Cryptocurrency mobile trading applications are essentially no different; if they can effectively build product discoverability, they can also benefit from these consumer behaviors. The integration of crypto products into applications like Robinhood, Wealthsimple, and Revolut is clear evidence. Even with extremely high fees, crypto products within these traditional financial applications still see significant adoption, indicating a strong demand from retail users for convenient mobile access to the crypto market. Without dedicated crypto mobile trading applications, the Web 3 market will hand over significant value capture opportunities to Web 2 competitors.

2. For the cryptocurrency market to achieve scale and trading volume growth, more crypto-native mobile applications need to be provided for mainstream Web 2 consumers.

Since 2023, there has been virtually no new retail capital inflow into the market. The current total market capitalization of stablecoins is only about 25% higher than the historical peak in 2021, which is a dismal growth rate over a four-year period for any industry—this is happening even in the most favorable regulatory environment for stablecoins and with presidential support for the crypto industry.

The market needs solutions to attract new retail liquidity, but significant barriers to entry for new retail capital remain unresolved.
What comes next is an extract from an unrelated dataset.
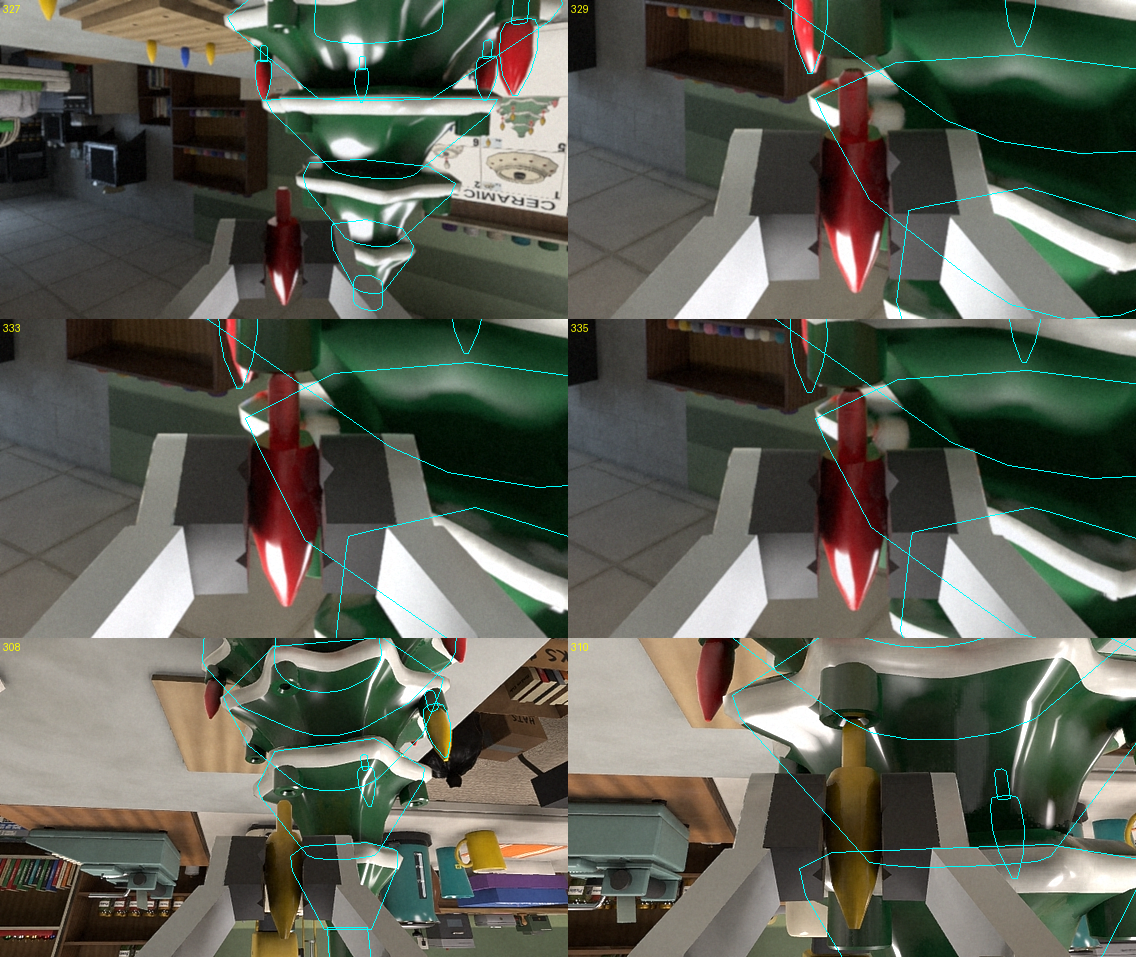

The main obstacles are: first, the public perceives that participating in the crypto market requires complex operational processes; second, there is a lack of accessible applications that truly understand the needs of Web 2 users. Web 2 retail users will not use complex wallets or transfer funds across multiple chains. What they need are products packaged in familiar ways, providing easy deposit channels and friendly experiences, just like Robinhood or Wealthsimple accounts.

Crypto mobile trading frontends are the solution—they package products in traditional financial ways familiar to Web 2 users, fundamentally eliminating the cognitive barriers of crypto complexity and lowering participation barriers. This is the only effective way for cryptocurrencies to break out of the Web 3 circle and gain mainstream exposure.

3. Compared to Web 3 business models, there is a real revenue model with sustainable scale effects and extremely low expansion costs.

Cryptocurrency mobile trading frontends mark the beginning of a new generation of applications in the Web 3 market—a more sustainable and compliant development path. Unlike previous traditional crypto products (whether infrastructure or DApps), most projects in the past did not focus on scale expansion or revenue generation, as this was not the core incentive direction. The North Star metric for most founders was to acquire initial users at any cost, regardless of how inefficient or extractive their growth funnel was, then raise venture capital, lock up tokens through OTC sales, or wait for vesting periods to end without improving the product. Typical examples include: Story Protocol ($IP), Blast, Sei Network ($SEI).

In contrast, crypto mobile trading frontends adopt the opposite strategy: optimizing scale using existing infrastructure, generating revenue first, and refinancing when necessary. By becoming aggregators of different products and adopting a base fee structure, these frontends have a structural advantage to integrate multiple verticals at extremely low costs while focusing on user experience interfaces to enhance user acquisition and retention rates. This combination means they can generate revenue from day one and achieve exponential growth as operations continue. The end result builds a more sustainable real business layer and value layer for Web 3, replacing the past extractive models. This will bring increasing credibility to the entire Web 3 industry.